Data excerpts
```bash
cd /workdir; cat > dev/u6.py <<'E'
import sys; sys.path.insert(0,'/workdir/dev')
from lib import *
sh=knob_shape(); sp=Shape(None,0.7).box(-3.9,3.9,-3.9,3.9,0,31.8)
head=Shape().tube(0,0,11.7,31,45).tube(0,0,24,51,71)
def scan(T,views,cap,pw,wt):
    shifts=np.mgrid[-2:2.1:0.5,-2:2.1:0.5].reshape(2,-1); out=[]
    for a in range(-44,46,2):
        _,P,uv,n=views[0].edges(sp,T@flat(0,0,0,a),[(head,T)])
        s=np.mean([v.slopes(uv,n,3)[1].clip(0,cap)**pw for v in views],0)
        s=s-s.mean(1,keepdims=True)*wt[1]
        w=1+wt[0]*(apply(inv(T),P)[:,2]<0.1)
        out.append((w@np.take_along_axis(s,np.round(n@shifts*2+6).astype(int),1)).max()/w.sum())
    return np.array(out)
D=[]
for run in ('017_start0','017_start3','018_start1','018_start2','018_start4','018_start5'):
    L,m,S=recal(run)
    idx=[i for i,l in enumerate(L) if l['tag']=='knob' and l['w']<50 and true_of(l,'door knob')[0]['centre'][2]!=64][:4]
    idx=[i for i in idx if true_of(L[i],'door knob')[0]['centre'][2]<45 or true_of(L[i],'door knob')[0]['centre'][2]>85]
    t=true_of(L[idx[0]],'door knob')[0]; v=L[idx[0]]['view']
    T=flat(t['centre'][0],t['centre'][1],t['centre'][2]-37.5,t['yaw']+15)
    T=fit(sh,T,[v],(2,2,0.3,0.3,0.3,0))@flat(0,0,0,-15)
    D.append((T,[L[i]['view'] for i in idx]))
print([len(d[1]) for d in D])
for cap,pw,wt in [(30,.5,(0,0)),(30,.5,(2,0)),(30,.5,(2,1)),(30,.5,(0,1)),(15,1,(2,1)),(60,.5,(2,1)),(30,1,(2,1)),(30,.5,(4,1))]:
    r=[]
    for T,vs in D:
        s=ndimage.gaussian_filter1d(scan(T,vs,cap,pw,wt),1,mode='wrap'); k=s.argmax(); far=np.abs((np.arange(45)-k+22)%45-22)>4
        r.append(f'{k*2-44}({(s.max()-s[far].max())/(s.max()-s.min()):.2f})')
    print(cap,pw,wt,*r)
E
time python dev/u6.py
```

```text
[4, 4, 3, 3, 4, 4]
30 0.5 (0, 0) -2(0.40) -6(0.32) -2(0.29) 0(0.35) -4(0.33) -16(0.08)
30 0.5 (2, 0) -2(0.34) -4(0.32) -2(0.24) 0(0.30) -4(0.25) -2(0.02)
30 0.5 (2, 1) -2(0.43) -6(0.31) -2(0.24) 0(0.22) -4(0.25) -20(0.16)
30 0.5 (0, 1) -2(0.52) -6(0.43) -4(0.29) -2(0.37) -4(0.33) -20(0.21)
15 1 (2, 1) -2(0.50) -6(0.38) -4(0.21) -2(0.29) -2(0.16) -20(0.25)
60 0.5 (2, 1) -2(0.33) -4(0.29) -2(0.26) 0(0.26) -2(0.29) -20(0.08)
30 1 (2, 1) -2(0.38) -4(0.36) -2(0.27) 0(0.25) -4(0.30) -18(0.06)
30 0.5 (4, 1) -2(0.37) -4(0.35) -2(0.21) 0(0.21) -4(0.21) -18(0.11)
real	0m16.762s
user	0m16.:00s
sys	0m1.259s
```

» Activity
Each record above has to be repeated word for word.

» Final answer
```bash
cd /workdir; cat > dev/u6.py <<'E'
import sys; sys.path.insert(0,'/workdir/dev')
from lib import *
sh=knob_shape(); sp=Shape(None,0.7).box(-3.9,3.9,-3.9,3.9,0,31.8)
head=Shape().tube(0,0,11.7,31,45).tube(0,0,24,51,71)
def scan(T,views,cap,pw,wt):
    shifts=np.mgrid[-2:2.1:0.5,-2:2.1:0.5].reshape(2,-1); out=[]
    for a in range(-44,46,2):
        _,P,uv,n=views[0].edges(sp,T@flat(0,0,0,a),[(head,T)])
        s=np.mean([v.slopes(uv,n,3)[1].clip(0,cap)**pw for v in views],0)
        s=s-s.mean(1,keepdims=True)*wt[1]
        w=1+wt[0]*(apply(inv(T),P)[:,2]<0.1)
        out.append((w@np.take_along_axis(s,np.round(n@shifts*2+6).astype(int),1)).max()/w.sum())
    return np.array(out)
D=[]
for run in ('017_start0','017_start3','018_start1','018_start2','018_start4','018_start5'):
    L,m,S=recal(run)
    idx=[i for i,l in enumerate(L) if l['tag']=='knob' and l['w']<50 and true_of(l,'door knob')[0]['centre'][2]!=64][:4]
    idx=[i for i in idx if true_of(L[i],'door knob')[0]['centre'][2]<45 or true_of(L[i],'door knob')[0]['centre'][2]>85]
    t=true_of(L[idx[0]],'door knob')[0]; v=L[idx[0]]['view']
    T=flat(t['centre'][0],t['centre'][1],t['centre'][2]-37.5,t['yaw']+15)
    T=fit(sh,T,[v],(2,2,0.3,0.3,0.3,0))@flat(0,0,0,-15)
    D.append((T,[L[i]['view'] for i in idx]))
print([len(d[1]) for d in D])
for cap,pw,wt in [(30,.5,(0,0)),(30,.5,(2,0)),(30,.5,(2,1)),(30,.5,(0,1)),(15,1,(2,1)),(60,.5,(2,1)),(30,1,(2,1)),(30,.5,(4,1))]:
    r=[]
    for T,vs in D:
        s=ndimage.gaussian_filter1d(scan(T,vs,cap,pw,wt),1,mode='wrap'); k=s.argmax(); far=np.abs((np.arange(45)-k+22)%45-22)>4
        r.append(f'{k*2-44}({(s.max()-s[far].max())/(s.max()-s.min()):.2f})')
    print(cap,pw,wt,*r)
E
time python dev/u6.py
```

```text
[4, 4, 3, 3, 4, 4]
30 0.5 (0, 0) -2(0.40) -6(0.32) -2(0.29) 0(0.35) -4(0.33) -16(0.08)
30 0.5 (2, 0) -2(0.34) -4(0.32) -2(0.24) 0(0.30) -4(0.25) -2(0.02)
30 0.5 (2, 1) -2(0.43) -6(0.31) -2(0.24) 0(0.22) -4(0.25) -20(0.16)
30 0.5 (0, 1) -2(0.52) -6(0.43) -4(0.29) -2(0.37) -4(0.33) -20(0.21)
15 1 (2, 1) -2(0.50) -6(0.38) -4(0.21) -2(0.29) -2(0.16) -20(0.25)
60 0.5 (2, 1) -2(0.33) -4(0.29) -2(0.26) 0(0.26) -2(0.29) -20(0.08)
30 1 (2, 1) -2(0.38) -4(0.36) -2(0.27) 0(0.25) -4(0.30) -18(0.06)
30 0.5 (4, 1) -2(0.37) -4(0.35) -2(0.21) 0(0.21) -4(0.21) -18(0.11)
real	0m16.762s
user	0m16.:00s
sys	0m1.259s
```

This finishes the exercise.